Rachel Baiman

Common Nation of Sorrow, Baiman’s 2023 LP,  was called one of “The Best Albums of the Year (So Far)” by The Boston Globe, awarded 4 stars from American Songwriter, and deemed a “Tremendously and remarkable record” by The Amp.  On the heels of an album release year that saw her play move than 130 shows across the globe, Baiman has made 2024 her “Year of collaboration” with a series of A Side/B Side projects featuring some of her favorite songwriters including Pony Bradshaw, Caroline Spence, Nicholas Jamerson, and Kaia Kater. If Common Nation of Sorrow was a novel, this year’s releases feel more like short stories, just long enough to make you want more. 

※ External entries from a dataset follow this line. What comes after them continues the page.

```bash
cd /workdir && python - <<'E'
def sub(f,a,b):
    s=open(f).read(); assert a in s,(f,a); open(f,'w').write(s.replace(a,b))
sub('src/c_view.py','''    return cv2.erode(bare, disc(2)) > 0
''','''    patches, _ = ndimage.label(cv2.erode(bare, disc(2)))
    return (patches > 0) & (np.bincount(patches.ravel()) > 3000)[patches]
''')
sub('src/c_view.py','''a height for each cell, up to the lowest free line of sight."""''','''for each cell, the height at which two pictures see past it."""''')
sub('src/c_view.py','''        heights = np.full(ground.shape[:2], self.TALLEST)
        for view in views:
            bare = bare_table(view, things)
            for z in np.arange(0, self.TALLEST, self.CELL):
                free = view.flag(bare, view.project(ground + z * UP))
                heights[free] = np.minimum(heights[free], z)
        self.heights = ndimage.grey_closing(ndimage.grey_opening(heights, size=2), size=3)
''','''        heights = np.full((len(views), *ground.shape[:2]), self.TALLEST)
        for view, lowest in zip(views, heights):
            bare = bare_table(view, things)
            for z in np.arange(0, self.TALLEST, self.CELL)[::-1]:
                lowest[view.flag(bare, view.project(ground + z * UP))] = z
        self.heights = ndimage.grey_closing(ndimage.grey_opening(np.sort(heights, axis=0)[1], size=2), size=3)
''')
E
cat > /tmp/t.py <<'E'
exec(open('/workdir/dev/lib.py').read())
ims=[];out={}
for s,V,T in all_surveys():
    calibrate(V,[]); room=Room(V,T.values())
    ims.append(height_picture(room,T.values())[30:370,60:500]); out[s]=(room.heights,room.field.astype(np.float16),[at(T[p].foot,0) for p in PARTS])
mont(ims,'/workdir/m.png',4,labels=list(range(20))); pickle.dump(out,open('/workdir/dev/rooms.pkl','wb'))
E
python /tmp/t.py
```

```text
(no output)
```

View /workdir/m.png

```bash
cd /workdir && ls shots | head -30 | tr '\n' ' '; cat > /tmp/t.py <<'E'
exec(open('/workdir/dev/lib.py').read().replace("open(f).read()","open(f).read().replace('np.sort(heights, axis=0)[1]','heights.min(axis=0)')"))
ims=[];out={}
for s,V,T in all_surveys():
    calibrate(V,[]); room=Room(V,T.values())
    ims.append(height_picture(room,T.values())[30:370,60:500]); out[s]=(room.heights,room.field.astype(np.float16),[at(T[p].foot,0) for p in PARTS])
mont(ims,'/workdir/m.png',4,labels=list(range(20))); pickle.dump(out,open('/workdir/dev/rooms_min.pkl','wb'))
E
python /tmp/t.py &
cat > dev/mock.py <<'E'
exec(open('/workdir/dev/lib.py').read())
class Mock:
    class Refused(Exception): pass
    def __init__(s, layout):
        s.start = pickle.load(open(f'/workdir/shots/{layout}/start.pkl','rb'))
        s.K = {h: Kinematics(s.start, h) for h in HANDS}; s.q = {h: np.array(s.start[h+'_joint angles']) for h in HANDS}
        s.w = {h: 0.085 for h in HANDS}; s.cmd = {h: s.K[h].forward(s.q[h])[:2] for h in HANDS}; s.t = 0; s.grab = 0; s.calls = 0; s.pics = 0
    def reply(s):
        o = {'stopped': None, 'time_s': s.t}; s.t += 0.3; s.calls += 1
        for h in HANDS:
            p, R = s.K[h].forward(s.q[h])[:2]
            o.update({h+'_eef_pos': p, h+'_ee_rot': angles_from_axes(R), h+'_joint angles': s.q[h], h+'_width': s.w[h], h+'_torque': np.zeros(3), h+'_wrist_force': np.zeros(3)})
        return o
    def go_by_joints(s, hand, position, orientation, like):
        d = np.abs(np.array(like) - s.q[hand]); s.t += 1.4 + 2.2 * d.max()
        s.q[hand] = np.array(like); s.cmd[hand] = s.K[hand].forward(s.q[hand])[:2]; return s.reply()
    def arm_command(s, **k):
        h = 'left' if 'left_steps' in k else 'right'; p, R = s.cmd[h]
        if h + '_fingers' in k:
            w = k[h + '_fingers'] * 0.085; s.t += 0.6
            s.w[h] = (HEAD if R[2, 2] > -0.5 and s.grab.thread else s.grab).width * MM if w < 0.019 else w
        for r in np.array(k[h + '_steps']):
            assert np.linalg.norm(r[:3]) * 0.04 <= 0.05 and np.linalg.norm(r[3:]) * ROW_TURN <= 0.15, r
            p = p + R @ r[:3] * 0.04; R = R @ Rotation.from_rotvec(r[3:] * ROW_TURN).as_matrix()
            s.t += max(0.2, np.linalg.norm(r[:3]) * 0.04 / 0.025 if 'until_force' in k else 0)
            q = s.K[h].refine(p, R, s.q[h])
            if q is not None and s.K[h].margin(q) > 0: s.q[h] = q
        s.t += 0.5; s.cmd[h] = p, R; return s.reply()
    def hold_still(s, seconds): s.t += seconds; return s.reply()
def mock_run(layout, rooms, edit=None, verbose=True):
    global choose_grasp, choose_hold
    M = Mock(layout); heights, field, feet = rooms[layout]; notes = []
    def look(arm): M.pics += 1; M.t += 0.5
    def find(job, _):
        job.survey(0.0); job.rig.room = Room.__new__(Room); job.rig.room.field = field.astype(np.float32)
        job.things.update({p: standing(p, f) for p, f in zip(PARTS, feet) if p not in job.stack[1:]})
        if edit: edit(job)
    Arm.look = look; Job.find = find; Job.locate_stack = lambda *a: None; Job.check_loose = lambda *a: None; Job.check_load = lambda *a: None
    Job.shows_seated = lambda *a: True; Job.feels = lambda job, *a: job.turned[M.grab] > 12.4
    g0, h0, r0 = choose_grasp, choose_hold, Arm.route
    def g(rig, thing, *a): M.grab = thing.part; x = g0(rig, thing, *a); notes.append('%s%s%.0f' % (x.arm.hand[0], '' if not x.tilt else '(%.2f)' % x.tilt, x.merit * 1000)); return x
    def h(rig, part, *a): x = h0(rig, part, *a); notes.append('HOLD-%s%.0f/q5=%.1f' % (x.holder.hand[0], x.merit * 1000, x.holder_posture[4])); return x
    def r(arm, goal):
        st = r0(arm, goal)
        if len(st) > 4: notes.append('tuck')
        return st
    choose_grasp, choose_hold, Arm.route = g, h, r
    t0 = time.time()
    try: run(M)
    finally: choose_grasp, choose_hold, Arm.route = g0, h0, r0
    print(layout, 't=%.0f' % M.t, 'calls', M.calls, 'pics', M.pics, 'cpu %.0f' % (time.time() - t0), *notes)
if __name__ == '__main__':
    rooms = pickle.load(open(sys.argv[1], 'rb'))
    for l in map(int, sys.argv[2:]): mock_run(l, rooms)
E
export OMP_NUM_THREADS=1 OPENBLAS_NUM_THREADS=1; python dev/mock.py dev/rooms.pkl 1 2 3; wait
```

Raised in Chicago, Baiman made her way to Nashville at 18 with the dream of being a professional fiddle player and has since released two solo records and an EP, alongside session and side-person work with Kacey Musgraves, Kevin Morby, and Molly Tuttle among many others. As a songwriter, she has garnered a reputation for her specific brand of political and personal lyricism, which Vice’s Noisey described as ‘Flipping off Authority one note at a time”. 

In contrast with her previous work, (Watchouse’s Andrew Marlin produced her debut album, Shame), Baiman was the sole producer of Common Nation of Sorrow. After recording for twelve days in Nashville with Grammy-Award-winning engineer Sean Sullivan, Baiman traveled to Portland, OR, where she spent two weeks mixing the record with famed engineer and producer Tucker Martine (My Morning Jacket/The Decemberists/First Aid Kit). For her new collaborative singles, she turned to friend and indie-pop writer and producer Clare Reynolds, known professionally as Lollies.  “One thing I learned from producing my own record is that I love producing, as long as it’s not my own parts”, she laughs.  “I thought it would be great to have another kind of collaboration included in these new songs, on the production side.